I have to get up at 3.45am for a living, six days a week. Then I put everything into my breakfast show on BBC Surrey. When I get home, all I want to do is eat, or sleep. The motivation to spend what little free time I have fannying about in a running kit has gone south, as has most of my physique.
So I joined a gym. Just like that. Didn’t realise how easy it was. Tick a few boxes, hand over your direct debit details and you’re away. It was Dan who showed me round, and it was Dan’s polite enquiries which led to the awkward personal discussion about my spare tyre.

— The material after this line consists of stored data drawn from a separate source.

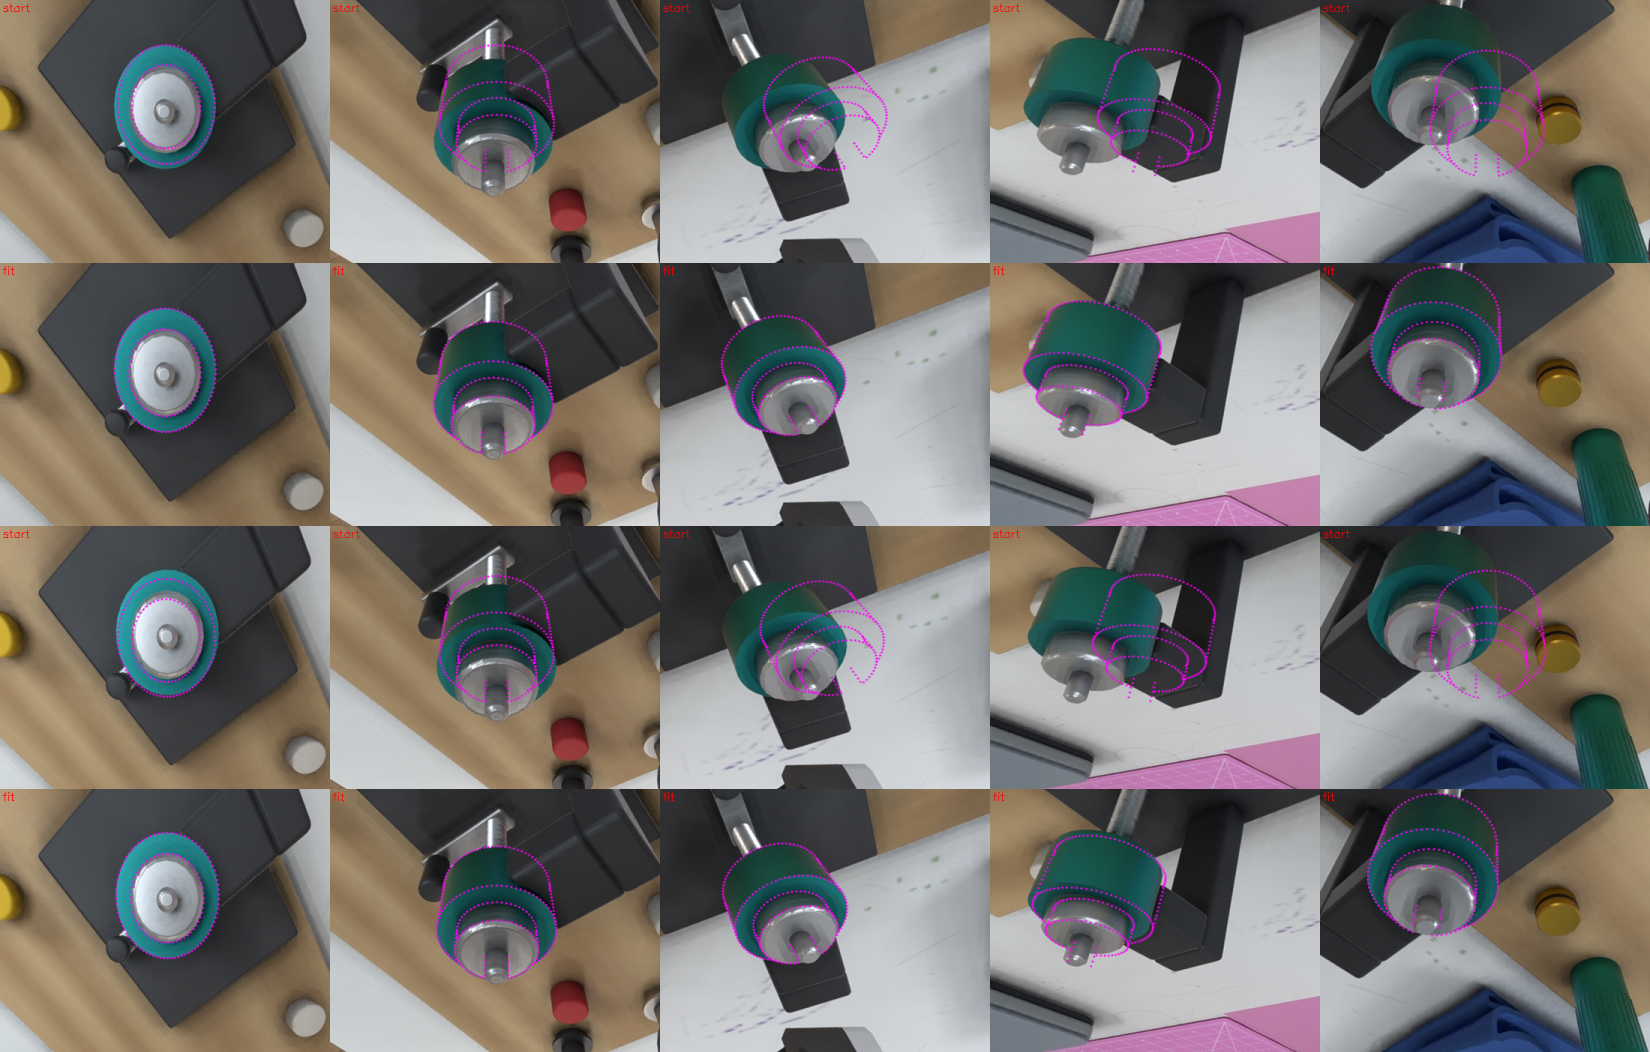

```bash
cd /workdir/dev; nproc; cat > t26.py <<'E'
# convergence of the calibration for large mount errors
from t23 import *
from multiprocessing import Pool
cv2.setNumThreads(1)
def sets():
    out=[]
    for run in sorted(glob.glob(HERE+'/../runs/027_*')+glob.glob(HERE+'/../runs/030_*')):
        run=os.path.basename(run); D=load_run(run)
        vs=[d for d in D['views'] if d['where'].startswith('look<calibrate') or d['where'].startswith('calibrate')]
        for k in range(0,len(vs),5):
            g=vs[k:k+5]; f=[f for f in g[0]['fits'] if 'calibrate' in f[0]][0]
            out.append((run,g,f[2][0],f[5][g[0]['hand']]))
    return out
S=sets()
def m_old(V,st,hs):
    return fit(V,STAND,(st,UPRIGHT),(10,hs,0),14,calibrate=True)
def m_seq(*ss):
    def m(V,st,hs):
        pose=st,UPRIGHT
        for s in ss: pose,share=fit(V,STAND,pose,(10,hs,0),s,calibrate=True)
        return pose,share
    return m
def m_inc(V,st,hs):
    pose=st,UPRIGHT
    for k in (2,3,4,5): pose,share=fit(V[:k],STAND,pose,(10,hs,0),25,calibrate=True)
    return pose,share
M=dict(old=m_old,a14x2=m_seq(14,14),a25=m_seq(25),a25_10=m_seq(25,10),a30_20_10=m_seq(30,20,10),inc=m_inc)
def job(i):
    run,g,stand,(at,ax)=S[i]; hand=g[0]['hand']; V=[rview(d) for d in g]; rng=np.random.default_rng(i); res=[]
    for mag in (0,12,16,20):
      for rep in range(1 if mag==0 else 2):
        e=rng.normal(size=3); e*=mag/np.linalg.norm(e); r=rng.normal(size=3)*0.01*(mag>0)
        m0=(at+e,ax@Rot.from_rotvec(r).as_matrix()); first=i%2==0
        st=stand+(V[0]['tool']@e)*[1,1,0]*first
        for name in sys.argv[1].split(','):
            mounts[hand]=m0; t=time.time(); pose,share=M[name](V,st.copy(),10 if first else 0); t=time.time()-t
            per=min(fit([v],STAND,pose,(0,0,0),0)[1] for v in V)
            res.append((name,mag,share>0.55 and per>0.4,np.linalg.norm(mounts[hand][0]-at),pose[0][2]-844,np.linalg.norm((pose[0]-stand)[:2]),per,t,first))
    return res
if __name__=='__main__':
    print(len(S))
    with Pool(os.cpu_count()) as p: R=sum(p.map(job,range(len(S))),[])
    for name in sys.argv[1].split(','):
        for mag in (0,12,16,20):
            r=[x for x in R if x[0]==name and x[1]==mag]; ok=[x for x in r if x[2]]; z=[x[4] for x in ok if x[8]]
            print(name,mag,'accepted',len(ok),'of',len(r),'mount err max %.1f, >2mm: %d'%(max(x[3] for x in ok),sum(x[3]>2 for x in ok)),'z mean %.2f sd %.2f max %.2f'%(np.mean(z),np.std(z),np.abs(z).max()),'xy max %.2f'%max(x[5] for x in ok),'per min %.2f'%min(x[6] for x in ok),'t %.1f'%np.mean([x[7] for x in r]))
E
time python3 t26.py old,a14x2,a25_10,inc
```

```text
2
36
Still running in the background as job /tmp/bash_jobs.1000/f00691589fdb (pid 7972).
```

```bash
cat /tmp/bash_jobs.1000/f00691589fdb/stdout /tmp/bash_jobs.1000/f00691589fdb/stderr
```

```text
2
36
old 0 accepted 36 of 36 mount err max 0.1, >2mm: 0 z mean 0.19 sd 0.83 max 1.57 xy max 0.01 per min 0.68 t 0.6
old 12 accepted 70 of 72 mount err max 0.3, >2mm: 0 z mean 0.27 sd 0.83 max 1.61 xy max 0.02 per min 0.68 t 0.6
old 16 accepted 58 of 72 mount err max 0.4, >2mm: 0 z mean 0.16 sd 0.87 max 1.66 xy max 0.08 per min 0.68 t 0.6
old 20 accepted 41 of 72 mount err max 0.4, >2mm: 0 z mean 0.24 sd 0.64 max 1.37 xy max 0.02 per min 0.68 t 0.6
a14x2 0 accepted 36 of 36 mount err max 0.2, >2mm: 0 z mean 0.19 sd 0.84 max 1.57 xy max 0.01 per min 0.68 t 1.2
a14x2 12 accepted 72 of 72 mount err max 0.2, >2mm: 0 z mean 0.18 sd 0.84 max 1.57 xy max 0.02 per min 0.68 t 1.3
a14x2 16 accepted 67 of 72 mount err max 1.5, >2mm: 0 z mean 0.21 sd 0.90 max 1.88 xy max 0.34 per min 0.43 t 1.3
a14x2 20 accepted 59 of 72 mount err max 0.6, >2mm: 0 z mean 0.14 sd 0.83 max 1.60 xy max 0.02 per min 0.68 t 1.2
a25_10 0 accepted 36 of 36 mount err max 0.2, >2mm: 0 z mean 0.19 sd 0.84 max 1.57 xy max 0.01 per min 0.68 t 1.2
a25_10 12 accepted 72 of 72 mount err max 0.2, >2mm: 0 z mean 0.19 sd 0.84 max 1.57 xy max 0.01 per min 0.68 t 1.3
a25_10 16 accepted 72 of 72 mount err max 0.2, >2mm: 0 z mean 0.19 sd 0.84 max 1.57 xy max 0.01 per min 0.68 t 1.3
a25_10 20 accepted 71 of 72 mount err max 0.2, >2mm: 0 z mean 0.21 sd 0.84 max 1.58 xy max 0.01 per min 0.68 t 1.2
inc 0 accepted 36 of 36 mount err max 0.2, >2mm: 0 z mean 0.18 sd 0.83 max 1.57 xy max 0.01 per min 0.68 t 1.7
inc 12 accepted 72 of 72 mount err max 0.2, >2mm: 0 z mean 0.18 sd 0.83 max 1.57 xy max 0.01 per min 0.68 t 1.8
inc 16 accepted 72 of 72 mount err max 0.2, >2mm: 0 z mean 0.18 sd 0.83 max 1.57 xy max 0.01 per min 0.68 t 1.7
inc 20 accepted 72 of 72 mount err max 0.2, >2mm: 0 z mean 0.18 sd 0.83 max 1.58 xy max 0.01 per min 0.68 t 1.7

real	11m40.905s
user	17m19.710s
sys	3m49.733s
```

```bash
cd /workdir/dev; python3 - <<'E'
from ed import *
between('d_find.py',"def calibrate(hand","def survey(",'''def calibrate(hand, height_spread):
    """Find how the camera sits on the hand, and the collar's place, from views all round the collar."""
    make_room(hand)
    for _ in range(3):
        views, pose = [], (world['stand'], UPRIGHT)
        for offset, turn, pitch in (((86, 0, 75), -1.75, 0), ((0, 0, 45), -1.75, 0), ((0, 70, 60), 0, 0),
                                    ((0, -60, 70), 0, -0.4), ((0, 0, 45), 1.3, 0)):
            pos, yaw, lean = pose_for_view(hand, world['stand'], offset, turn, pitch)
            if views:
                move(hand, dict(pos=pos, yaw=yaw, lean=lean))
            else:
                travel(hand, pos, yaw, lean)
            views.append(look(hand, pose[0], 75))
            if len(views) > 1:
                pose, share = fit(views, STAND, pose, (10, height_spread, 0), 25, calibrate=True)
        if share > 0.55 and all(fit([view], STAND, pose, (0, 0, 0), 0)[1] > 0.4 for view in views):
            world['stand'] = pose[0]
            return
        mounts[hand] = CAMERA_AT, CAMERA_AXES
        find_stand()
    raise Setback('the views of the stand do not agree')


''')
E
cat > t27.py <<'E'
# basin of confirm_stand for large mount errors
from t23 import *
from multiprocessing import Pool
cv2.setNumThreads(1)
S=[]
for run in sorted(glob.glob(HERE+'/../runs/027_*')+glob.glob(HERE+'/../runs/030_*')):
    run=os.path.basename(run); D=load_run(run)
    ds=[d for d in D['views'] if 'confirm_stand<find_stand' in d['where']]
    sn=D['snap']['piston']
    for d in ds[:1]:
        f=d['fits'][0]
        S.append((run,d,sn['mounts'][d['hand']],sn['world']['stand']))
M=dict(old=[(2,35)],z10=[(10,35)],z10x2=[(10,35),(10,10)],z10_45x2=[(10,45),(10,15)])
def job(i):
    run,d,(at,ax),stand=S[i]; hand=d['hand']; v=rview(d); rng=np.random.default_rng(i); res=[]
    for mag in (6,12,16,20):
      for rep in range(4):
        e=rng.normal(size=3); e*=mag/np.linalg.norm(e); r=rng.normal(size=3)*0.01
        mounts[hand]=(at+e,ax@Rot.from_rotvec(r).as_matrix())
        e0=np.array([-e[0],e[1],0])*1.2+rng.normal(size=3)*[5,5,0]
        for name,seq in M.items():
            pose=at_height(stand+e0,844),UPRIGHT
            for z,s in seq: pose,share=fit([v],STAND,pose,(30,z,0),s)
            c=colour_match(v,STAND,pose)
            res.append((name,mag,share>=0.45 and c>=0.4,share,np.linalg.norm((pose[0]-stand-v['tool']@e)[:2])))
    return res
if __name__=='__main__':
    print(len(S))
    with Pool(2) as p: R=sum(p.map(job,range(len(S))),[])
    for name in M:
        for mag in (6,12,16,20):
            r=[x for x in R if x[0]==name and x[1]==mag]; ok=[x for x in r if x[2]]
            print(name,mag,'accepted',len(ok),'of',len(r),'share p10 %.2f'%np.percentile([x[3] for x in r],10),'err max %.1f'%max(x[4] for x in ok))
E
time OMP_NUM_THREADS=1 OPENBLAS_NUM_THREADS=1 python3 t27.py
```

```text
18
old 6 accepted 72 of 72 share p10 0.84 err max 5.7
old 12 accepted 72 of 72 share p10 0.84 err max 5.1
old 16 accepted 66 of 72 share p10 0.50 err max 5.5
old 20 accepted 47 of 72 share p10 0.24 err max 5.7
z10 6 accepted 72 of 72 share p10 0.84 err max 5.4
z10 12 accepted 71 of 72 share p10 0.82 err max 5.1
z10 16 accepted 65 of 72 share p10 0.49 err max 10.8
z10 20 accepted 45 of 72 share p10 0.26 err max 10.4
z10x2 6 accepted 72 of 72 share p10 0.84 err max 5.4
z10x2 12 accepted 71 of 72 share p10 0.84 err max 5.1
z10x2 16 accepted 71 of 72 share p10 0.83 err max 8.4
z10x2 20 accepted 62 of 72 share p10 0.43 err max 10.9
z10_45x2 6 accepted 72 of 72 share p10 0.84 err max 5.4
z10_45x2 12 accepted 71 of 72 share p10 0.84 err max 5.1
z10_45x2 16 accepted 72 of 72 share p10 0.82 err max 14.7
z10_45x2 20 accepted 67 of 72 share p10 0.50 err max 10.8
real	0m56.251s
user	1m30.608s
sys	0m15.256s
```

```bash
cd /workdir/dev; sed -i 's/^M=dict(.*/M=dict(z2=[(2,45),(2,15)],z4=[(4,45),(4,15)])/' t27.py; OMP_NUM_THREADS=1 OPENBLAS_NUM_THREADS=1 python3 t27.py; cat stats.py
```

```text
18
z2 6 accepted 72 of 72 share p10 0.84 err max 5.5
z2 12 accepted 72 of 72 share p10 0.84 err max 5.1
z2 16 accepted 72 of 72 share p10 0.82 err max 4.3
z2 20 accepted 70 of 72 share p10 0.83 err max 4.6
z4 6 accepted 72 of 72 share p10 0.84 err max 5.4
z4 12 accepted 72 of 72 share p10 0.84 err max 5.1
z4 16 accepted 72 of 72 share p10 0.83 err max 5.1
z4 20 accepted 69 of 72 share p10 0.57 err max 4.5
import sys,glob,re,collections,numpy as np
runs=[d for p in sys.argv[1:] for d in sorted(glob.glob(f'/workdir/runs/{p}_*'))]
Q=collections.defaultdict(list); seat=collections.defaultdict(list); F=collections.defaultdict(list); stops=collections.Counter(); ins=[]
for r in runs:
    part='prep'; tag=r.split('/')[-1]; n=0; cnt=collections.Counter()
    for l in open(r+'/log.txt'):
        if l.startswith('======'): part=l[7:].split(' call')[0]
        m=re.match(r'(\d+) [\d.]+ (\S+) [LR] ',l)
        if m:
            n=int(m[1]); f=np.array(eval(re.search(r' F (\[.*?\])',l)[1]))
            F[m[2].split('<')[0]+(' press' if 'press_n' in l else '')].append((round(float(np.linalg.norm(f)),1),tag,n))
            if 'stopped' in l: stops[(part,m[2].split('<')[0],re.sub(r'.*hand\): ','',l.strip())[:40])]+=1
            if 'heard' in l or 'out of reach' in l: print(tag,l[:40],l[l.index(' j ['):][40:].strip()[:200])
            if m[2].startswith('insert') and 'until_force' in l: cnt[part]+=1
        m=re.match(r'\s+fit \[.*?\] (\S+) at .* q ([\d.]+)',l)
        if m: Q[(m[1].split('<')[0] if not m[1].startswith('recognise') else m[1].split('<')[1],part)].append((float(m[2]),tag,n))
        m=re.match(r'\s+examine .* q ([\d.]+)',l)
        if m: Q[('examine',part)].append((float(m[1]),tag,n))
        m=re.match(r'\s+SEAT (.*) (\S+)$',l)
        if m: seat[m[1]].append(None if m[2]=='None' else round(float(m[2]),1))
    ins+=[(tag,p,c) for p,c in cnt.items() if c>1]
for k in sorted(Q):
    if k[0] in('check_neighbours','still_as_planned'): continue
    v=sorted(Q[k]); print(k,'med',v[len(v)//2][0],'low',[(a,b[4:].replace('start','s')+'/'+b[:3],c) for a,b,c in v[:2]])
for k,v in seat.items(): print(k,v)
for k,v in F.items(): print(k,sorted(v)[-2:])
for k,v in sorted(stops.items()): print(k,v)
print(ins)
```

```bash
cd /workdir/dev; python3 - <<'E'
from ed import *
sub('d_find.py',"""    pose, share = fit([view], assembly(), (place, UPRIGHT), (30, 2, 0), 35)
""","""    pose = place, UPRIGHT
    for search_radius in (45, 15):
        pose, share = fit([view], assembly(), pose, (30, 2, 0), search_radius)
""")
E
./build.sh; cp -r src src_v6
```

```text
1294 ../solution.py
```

I have a problem with gyms. Why pay money to bounce up and down on a machine alongside a bunch of people you don’t know when you can do real exercise - running - for free, in a vast and convenient gym situated directly outside your front door?
And seriously, does anyone actually enjoy wearing lycra? Or flailing about in a room stacked full of medieval torture machines? Or being subjected to appalling music videos played at ear-splitting volume?
Yes, apparently. And it turns out I can cope with it too. Well, nearly. I am still no fan of the collective inhabitants of the free weights room.
If they could stay in the free weights room, that would be fine - but no, having bench-pressed themselves into a raging storm of testosterone, these fellows will insist on prowling the main gym floor, staring down pudgy, sweaty, normal gymmos like me.
I can just about deal with looking like an exhausted, red-faced hippo in public, but I don't like my tubby frame being used to reinforce a muscle-bore's alpha male self-image.
Secretly, of course, I’m jealous. And it hasn’t put me off. Since joining up two months ago, I have been going three times a week to gasp my way through evil Dan’s routines. I’ve learned how to do it properly too, with my little gym towel and water bottle, my sport earphones and stretchy clothing fibres woven by space mice from the future.
It works too. My stomach has flattened, my biceps have hardened and my manboobs are fading. But I still haven’t lost any weight.
I mention this to Dan. “Of course you haven’t!” he exclaims. “Muscle weighs more than fat. You’ve just replaced your fat with muscle.”
But I said I wanted to lose weight.
“I thought you meant you wanted to lose that weight” he says, helpfully pointing at my midriff.
We still, clearly, have a long way to go.
.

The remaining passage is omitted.